Four clinical trials have been conducted since then, in Russia2-3 and in China4-5. According to one of these studies, the optimal dosage of rye pollen to reduce the symptoms of benign prostatic hypertrophy and slowing the progression is 750 mg per day in the long term.

Relieve prostatitis

A study published in 2006 in the journal Urology suggests that pollen could also help men with prostatitis, an inflammation of the prostate6. Researchers followed 60 patients aged 20 to 55 years with non-bacterial prostatitis who received either pollen or placebo. After 6 months of follow-up, the men who had received pollen showed an improvement in the symptoms of prostatitis.

Protect your eyes

Willow pollen may be effective in preventing macular degeneration from the age-related retina (AMD), a disease affecting the elderly and the central vision.

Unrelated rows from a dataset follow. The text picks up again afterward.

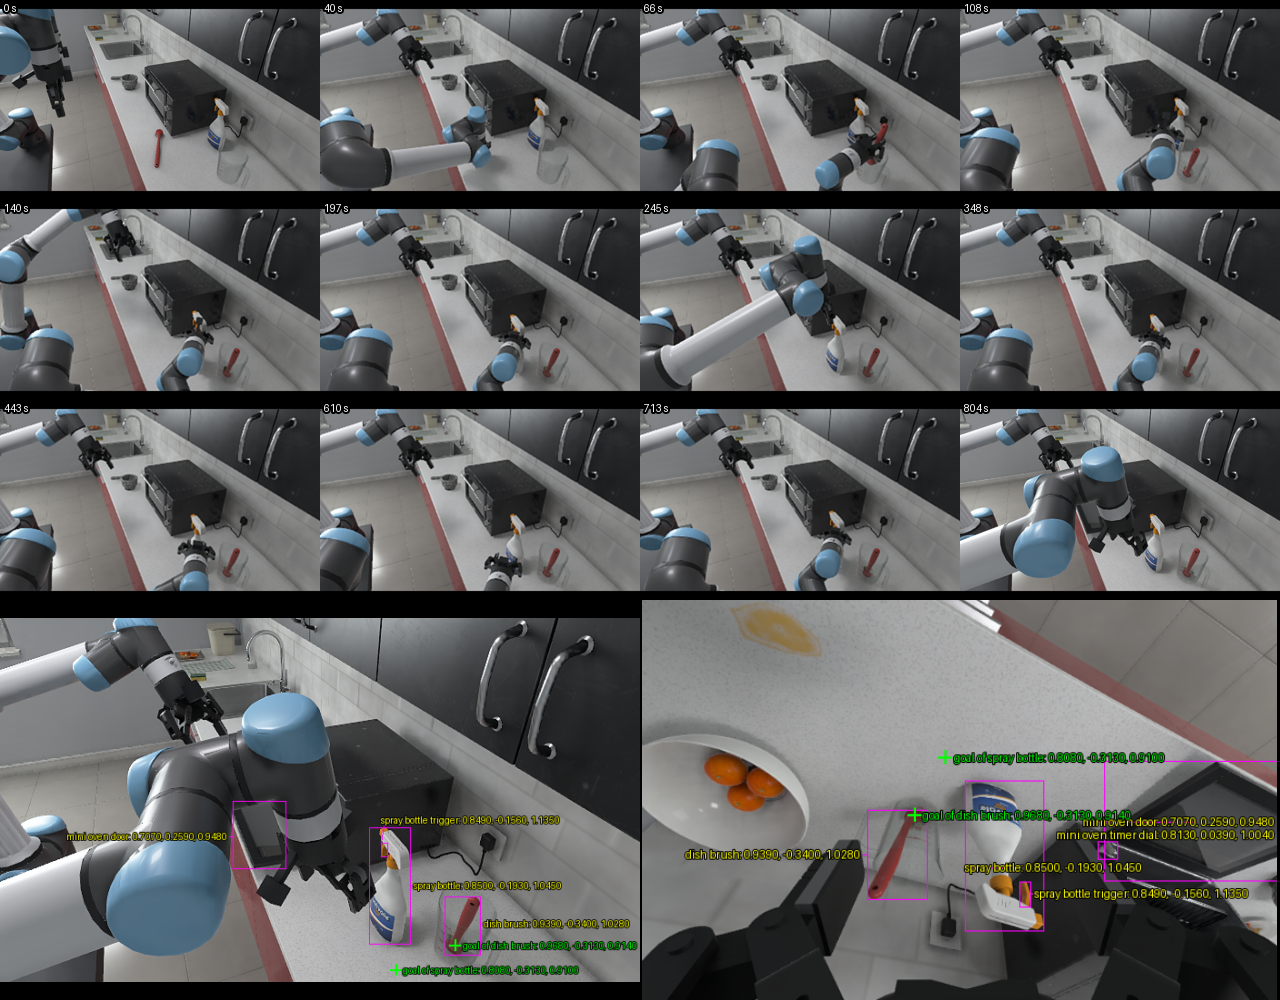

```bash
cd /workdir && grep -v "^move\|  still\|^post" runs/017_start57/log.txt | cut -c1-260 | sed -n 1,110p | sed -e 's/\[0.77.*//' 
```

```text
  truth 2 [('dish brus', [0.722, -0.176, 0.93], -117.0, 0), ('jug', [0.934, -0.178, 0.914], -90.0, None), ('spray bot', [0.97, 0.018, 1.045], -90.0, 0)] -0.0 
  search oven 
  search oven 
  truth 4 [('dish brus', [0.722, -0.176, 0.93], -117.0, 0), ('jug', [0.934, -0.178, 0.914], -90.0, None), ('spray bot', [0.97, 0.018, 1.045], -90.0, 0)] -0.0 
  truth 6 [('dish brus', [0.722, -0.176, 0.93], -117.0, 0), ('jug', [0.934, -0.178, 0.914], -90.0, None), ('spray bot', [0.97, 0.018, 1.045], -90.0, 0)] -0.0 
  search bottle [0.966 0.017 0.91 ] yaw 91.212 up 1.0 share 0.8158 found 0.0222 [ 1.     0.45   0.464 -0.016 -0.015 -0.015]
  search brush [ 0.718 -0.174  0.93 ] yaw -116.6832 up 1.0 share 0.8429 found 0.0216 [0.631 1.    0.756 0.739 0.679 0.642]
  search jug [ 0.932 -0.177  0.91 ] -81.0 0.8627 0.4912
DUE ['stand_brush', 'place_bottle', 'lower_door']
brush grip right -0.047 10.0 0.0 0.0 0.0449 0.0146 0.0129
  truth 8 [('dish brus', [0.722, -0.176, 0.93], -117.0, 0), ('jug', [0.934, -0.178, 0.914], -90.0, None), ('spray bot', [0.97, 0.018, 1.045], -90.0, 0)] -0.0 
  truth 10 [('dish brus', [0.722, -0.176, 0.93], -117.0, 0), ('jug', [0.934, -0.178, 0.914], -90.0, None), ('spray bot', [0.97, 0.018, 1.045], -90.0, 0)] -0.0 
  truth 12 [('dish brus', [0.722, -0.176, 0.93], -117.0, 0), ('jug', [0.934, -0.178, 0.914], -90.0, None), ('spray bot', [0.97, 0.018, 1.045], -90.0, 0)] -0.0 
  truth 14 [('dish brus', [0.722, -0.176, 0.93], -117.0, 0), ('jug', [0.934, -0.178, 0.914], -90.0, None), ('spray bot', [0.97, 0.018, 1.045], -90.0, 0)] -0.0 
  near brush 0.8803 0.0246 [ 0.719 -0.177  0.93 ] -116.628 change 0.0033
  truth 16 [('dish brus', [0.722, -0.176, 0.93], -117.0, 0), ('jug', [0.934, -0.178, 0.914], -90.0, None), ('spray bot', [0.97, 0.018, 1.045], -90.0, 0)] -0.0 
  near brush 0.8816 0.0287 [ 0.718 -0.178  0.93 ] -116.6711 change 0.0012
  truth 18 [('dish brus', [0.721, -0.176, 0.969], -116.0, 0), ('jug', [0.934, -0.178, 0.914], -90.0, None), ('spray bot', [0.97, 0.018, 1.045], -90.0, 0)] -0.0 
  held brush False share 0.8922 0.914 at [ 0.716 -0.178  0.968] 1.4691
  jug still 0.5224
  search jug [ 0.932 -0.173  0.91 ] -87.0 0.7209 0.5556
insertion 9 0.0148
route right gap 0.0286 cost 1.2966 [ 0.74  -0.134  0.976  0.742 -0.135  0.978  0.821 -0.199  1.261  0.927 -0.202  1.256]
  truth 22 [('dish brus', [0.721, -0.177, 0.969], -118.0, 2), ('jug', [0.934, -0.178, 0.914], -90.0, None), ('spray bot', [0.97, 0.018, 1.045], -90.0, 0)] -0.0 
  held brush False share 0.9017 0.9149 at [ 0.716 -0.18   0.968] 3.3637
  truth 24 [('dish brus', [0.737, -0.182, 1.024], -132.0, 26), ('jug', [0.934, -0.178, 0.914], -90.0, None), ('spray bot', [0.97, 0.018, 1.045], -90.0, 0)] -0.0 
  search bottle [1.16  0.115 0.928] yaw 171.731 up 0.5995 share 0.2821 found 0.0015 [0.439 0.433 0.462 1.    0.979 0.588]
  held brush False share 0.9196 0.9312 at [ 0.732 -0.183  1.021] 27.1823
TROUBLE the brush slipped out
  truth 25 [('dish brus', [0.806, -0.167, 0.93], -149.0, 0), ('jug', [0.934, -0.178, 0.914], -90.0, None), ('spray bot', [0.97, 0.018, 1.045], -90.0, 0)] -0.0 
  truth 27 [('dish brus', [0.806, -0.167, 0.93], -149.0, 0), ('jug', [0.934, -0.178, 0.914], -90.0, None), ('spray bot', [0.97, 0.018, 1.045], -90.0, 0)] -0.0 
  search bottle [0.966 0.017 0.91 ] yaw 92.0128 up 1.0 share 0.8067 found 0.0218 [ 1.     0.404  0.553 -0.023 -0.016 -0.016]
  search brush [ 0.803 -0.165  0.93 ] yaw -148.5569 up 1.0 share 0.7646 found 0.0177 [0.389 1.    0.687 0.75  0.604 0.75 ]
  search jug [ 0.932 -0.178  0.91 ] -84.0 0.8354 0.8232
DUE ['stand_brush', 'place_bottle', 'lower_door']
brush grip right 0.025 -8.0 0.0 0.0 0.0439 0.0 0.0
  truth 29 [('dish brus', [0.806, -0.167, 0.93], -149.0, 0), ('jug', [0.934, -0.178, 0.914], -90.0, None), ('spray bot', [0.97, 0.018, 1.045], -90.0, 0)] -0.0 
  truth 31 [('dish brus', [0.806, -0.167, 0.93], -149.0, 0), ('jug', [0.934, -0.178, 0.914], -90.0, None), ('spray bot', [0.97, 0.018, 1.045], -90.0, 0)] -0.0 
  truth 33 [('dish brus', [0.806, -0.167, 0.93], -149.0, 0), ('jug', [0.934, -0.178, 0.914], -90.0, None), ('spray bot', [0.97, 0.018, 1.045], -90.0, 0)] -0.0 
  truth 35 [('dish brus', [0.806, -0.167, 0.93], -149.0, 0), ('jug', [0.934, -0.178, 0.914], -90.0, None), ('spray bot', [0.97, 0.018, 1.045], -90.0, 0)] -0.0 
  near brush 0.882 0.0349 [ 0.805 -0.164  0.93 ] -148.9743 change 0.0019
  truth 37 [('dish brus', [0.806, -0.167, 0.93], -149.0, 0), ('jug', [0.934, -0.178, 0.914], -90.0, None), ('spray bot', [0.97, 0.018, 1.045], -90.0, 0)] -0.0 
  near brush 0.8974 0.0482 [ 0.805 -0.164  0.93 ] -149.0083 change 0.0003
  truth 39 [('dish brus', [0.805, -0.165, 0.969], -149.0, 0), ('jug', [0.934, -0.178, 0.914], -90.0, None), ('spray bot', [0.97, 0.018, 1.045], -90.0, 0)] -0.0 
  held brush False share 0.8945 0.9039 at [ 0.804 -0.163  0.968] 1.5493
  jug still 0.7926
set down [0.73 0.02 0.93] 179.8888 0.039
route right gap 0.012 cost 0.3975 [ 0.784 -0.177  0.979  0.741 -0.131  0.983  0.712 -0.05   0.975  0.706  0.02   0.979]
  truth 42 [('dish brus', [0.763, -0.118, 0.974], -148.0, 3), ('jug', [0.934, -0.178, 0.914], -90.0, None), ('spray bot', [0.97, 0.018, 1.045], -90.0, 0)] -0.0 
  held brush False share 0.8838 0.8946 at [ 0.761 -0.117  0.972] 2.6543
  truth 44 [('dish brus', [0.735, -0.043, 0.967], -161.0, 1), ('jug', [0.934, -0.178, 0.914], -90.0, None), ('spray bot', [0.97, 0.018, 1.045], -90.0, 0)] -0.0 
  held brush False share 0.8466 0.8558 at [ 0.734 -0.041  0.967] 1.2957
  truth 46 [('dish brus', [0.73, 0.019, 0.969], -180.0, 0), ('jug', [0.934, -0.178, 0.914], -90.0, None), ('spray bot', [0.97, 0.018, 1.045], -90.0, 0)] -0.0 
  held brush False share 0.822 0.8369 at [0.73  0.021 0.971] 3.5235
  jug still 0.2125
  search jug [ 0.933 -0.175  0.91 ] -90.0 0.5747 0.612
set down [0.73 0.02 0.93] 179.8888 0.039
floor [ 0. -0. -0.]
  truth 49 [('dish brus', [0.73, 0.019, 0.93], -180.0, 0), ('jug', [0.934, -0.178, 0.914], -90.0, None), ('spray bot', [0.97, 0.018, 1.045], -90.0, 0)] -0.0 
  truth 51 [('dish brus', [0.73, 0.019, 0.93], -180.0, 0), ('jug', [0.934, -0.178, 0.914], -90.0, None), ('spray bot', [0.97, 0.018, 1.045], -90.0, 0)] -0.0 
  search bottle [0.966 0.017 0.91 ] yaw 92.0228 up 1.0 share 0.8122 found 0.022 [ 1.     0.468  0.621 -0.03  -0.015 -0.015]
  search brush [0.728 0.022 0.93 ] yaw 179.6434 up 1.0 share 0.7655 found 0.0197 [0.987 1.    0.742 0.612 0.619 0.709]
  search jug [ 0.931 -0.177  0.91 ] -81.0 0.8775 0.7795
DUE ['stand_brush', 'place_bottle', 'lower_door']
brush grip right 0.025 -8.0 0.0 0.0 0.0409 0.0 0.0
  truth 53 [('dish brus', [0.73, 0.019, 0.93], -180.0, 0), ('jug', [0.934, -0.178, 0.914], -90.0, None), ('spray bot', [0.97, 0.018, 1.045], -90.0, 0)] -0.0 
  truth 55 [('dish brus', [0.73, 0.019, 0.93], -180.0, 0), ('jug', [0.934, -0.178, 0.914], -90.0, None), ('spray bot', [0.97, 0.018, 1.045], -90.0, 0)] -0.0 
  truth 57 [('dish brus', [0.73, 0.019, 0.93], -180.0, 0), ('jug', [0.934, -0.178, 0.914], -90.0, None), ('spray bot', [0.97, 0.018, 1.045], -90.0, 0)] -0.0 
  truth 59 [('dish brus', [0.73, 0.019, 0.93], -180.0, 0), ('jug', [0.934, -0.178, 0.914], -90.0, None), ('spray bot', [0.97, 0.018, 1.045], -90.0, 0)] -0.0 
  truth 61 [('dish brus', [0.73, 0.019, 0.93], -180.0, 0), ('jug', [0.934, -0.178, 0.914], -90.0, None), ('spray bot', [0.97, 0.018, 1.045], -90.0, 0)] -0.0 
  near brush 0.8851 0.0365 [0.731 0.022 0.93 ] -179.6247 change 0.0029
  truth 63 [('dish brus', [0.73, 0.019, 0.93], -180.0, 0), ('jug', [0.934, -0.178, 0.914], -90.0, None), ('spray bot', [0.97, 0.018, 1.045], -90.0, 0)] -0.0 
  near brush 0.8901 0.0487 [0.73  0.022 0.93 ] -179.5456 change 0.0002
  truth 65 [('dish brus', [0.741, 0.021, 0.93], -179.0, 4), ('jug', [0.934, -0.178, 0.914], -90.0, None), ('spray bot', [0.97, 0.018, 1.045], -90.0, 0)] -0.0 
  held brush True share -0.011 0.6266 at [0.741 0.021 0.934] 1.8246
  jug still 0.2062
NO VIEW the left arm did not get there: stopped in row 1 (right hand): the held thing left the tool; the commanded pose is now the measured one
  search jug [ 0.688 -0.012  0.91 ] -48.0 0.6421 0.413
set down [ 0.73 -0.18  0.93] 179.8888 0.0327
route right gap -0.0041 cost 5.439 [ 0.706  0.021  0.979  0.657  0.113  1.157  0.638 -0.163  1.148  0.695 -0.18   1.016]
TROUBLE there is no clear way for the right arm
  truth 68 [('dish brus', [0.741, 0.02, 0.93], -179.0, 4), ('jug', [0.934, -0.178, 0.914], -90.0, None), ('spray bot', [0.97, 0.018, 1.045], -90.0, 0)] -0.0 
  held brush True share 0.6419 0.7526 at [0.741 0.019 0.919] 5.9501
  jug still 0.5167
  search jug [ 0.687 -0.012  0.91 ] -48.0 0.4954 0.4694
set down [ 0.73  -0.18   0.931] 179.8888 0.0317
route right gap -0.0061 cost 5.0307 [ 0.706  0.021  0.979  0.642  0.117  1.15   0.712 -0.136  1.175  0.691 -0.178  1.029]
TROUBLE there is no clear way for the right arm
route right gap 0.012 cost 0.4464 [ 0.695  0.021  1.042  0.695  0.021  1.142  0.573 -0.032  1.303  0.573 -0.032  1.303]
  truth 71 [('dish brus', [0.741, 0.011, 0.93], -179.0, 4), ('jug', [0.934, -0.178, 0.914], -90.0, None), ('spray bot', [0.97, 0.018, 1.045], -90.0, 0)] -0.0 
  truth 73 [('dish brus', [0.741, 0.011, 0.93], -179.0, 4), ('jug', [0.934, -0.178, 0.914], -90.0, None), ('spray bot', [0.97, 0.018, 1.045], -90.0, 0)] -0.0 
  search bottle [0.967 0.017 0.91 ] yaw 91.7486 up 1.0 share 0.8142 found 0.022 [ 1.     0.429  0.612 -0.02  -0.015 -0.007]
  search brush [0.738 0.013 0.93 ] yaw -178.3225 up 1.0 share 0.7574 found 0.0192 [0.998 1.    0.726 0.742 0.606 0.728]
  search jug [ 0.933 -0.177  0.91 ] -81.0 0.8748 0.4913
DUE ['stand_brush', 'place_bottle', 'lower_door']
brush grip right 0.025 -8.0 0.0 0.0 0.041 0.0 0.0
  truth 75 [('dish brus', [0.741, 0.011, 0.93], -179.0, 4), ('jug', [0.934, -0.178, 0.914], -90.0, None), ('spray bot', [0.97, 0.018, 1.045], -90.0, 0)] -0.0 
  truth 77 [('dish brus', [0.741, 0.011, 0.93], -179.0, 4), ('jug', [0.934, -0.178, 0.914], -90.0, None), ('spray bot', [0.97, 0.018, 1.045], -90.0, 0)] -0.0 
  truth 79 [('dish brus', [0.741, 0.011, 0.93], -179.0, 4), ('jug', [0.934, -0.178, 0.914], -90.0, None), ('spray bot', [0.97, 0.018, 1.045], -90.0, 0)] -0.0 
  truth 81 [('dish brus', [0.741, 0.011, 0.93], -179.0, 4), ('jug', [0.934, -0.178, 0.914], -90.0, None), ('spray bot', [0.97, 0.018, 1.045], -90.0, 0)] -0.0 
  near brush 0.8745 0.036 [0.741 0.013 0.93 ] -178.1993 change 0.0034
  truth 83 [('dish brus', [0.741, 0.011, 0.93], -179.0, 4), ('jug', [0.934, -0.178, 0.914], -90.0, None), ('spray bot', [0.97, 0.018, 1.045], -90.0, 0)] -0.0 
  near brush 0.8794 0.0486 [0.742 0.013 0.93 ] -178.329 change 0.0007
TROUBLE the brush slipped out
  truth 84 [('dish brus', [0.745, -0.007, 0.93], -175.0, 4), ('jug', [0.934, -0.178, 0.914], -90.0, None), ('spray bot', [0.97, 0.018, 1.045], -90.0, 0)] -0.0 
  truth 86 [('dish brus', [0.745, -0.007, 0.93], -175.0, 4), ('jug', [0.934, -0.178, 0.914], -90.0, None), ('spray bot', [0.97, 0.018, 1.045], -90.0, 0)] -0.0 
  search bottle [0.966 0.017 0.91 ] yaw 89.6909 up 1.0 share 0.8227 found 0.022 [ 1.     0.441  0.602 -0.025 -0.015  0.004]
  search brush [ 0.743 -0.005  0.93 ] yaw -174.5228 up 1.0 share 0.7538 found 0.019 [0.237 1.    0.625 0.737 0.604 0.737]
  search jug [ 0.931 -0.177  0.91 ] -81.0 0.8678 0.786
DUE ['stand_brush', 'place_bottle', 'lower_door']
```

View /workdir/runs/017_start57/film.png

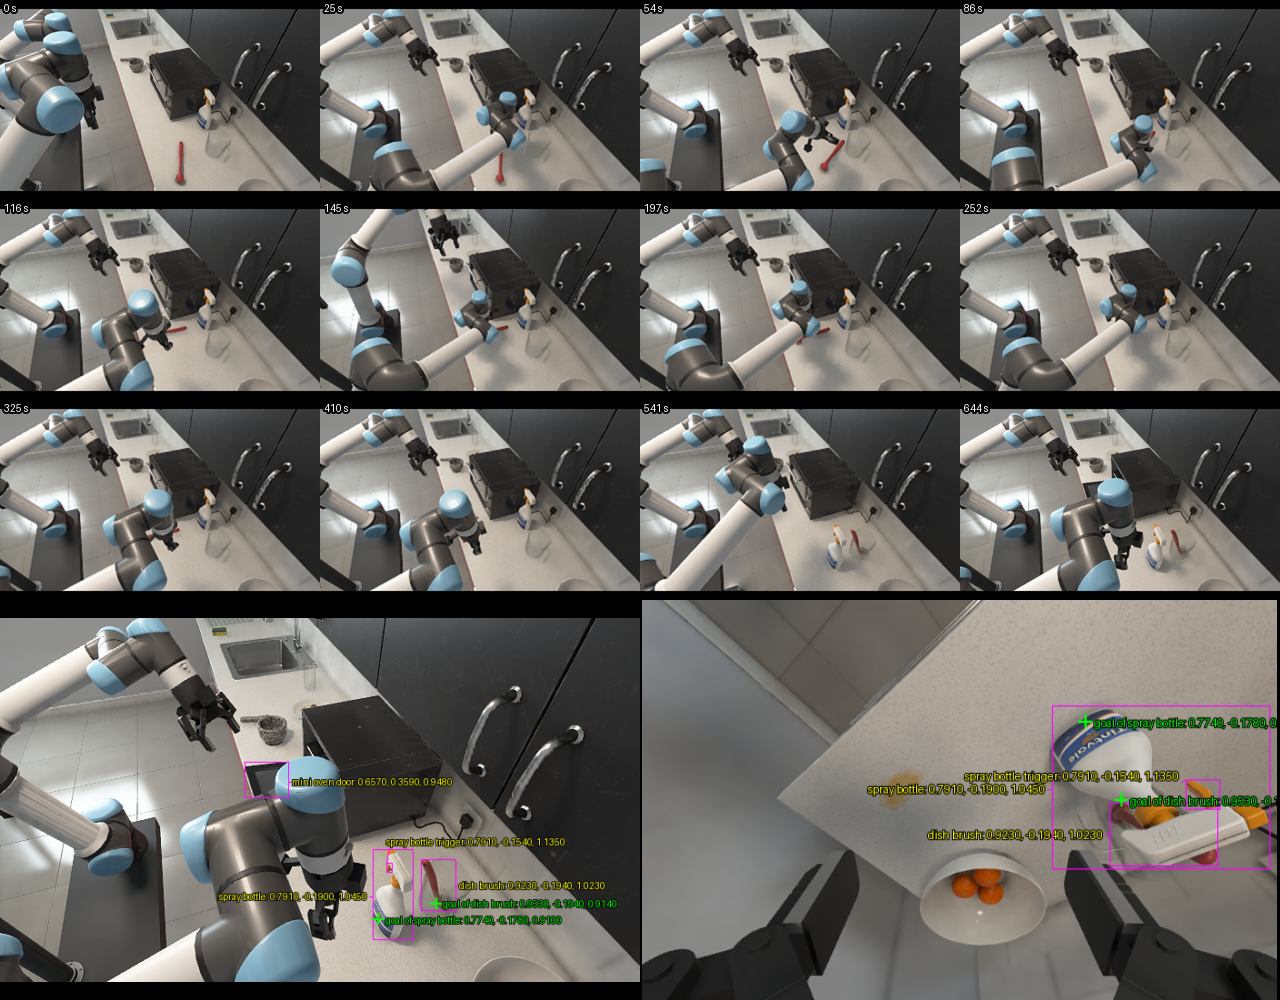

This disabling disease is characterized by the formation of dead cell clusters called druze hindering vision by still living cells. Volunteers with AMD have taken willow pollen which would have resulted in the disappearance of druze among some patients after 1 to 2 years. These benefits would be due to the xanthophylls pigments contained in large quantities in willow pollen.

How to take pollen?

Lactic ferments and yeasts contained in fresh pollen are not preserved in the dried pollen. It is therefore better to consume frozen pollen which contains all the virtues of fresh pollen. The ideal is to follow a pollen cure for 6 weeks at the rate of 1 teaspoon each morning at breakfast.

References

1. F. Lamine, V. Théodorou, P. Percie du Sert. Effect of dry versus fresh cistus bee-pollen in experimental colitis in rats. 2001. Inra, Toulouse.

2. Shaplygin LV, Sivakov AA. Use of cernilton in the therapy of prostatic adenoma and chronic prostatitis. Urologiia. 2007 May-Jun;(3):35-7, 39. Russian.

3. Aslamazov EG, Akhvlediani ND, et al.Cernilton in the treatment of prostatic adenoma and chronic prostatitis. Urologiia. 2007 Jan-Feb;(1):52, 54-6. Russian.

4. Xu J, Qian WQ, Song JD. Zhonghua Nan Ke Xue A comparative study on different doses of cernilton for preventing the clinical progression of benign prostatic hyperplasia.. 2008 Jun;14(6):533-7. Chinese.

5. Li NC, Wu SL, et al. Zhonghua Wai Ke Za Zhi. Comparison of different drugs on the treatment of benign prostate hyperplasia. 2007 Jul 15;45(14):947-50. Chinese.

6. Elist J. Effects of pollen extract preparation Prostat/Poltit on lower urinary tract symptoms in patients with chronic nonbacterial prostatitis/chronic pelvic pain syndrome: a randomized, double-blind, placebo-controlled study. Urology. 2006 Jan;67(1):60-3.